Because there is so many various proteins being synthesised in the cell at any given moment, these postmen sometimes can’t keep up and happen miss a “protein letter”. The protein would then just stick around and clutter the wrong compartment of the cell. Now obviously, apart from post men, our cells are also equipped with bin men, who take care of such undelivered protein mail. A recent discovery (1) found that these bin men are actually very vigilant and work in a fashion very similar to the postmen. They hang around the protein factories, and as soon as they see a protein addressed to the membrane that wasn’t spotted by any of the postmen, they grab it and put it in their trash bag. Interestingly, one of the proteins responsible for this process is called BAG6.

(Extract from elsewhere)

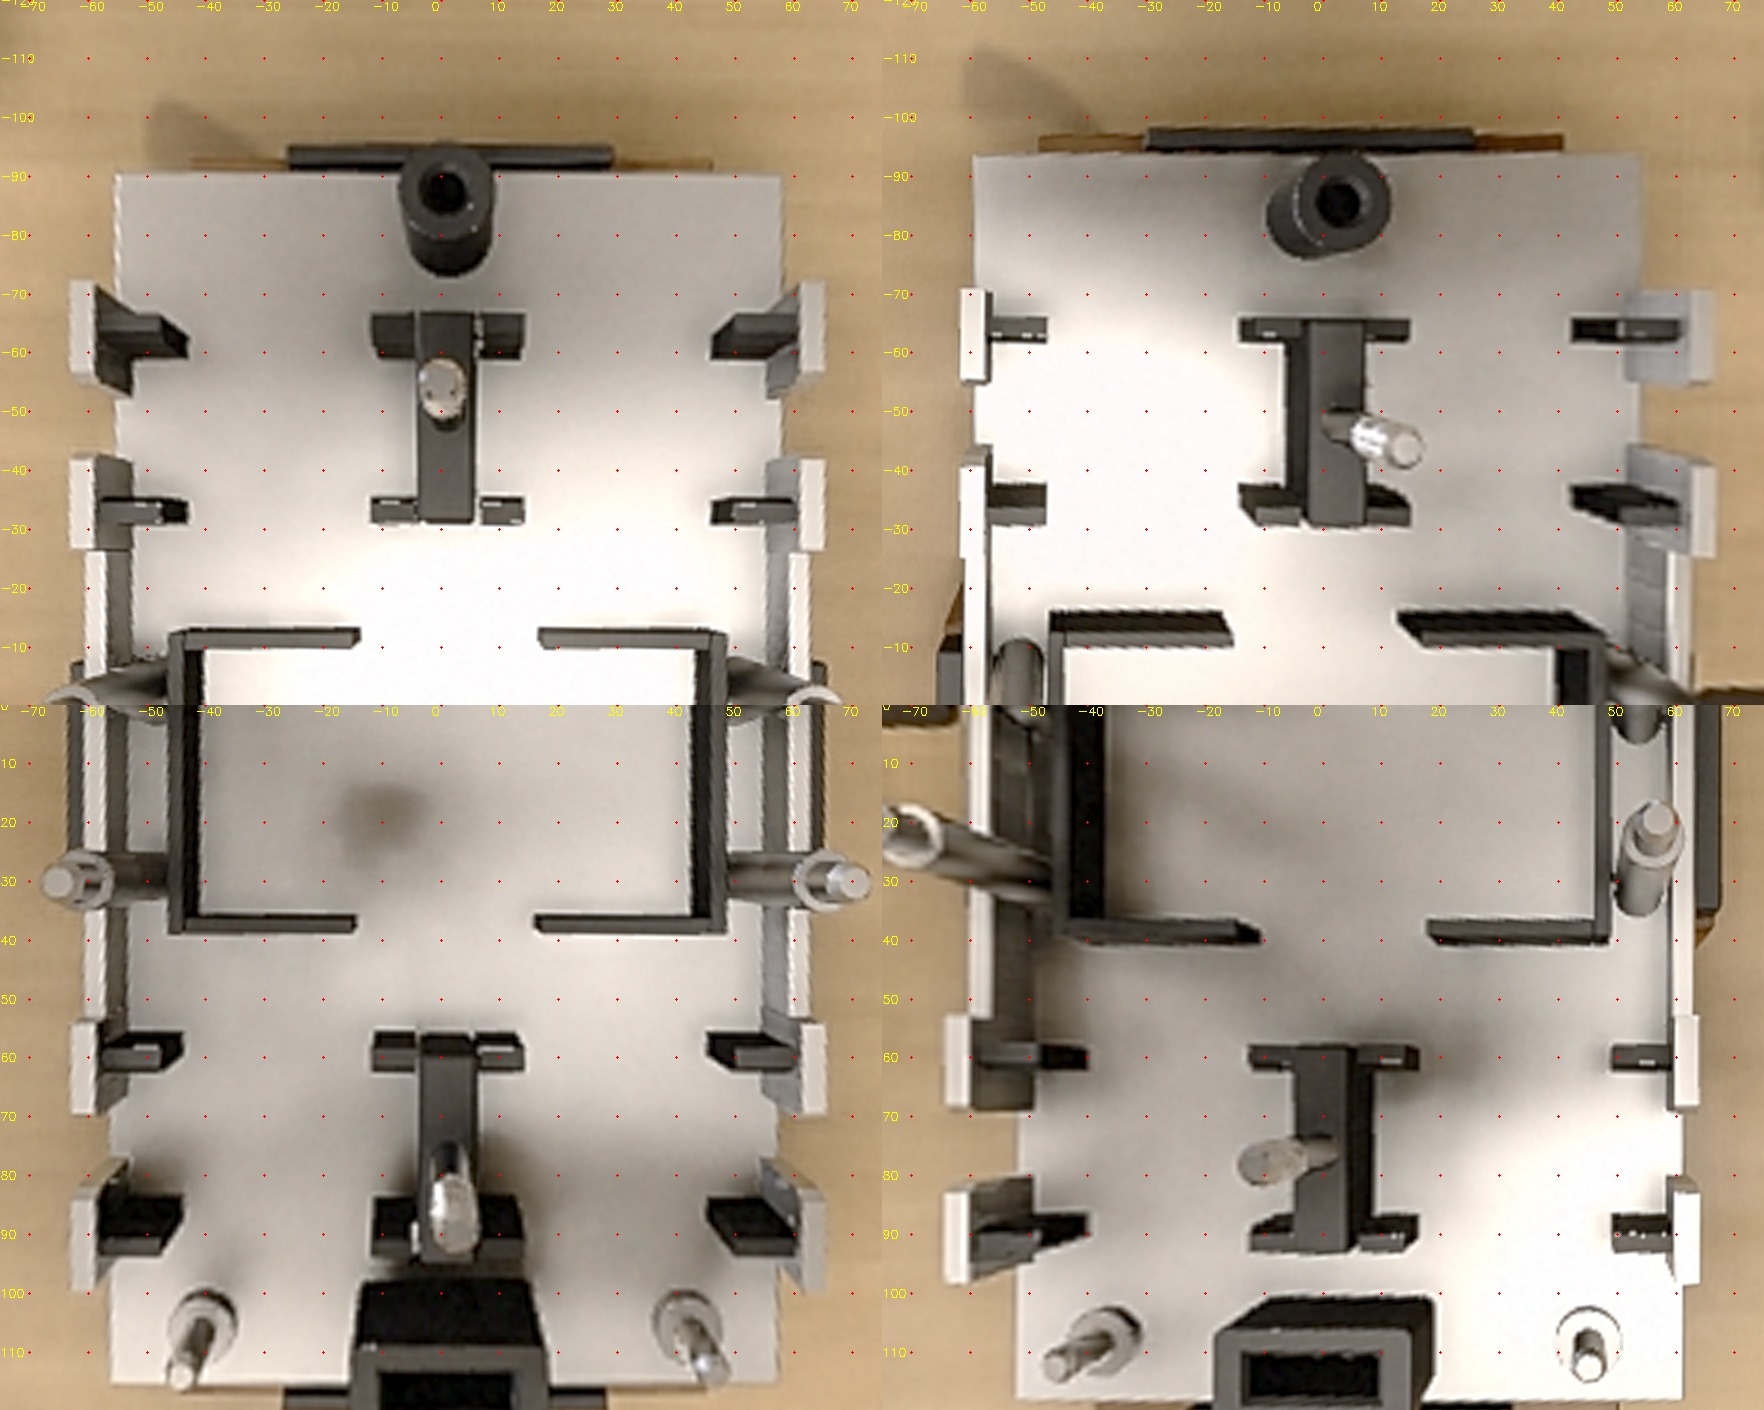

You might wonder, is this discovery really that important? Isn’t it science just for the sake of it? Would a cell really mind having some litter laying around its protein synthesis offices? Well, actually, it would. Apart from just not being able to fulfil its function at the right compartment of the cell, a protein that isn’t where it’s supposed to be, can behave in an unpredicted and sometimes harmful way. This is one of the causes for Creutzfeldt-Jakob disease, otherwise known as the human form of mad cow disease. A so-called prion protein, the cause of this disease, is normally supposed to find itself in the cell membrane. But when it doesn’t and stays in the cell cytoplasm (where protein synthesis occurs) it tends to form aggregates which are very resistant to being cleaned up. These aggregates start affecting the functioning of the whole cell, and because the protein is mainly produced in the brain cells, the brain’s function gets severely impaired. If this research goes further, maybe the scientists will be able to better understand the onset of the disease, and maybe even come up with novel therapies to either treat patients affected by it, or prevent its development in people who have a family history.
So that’s the story. In our cells, bin men work as fast as they can to remove junk proteins which are undelivered. And wouldn’t it be great if all the junk mail we receive was binned just as it’s being put in its envelope?

1. Protein targeting and degradation are coupled for elimination of mislocalized proteins.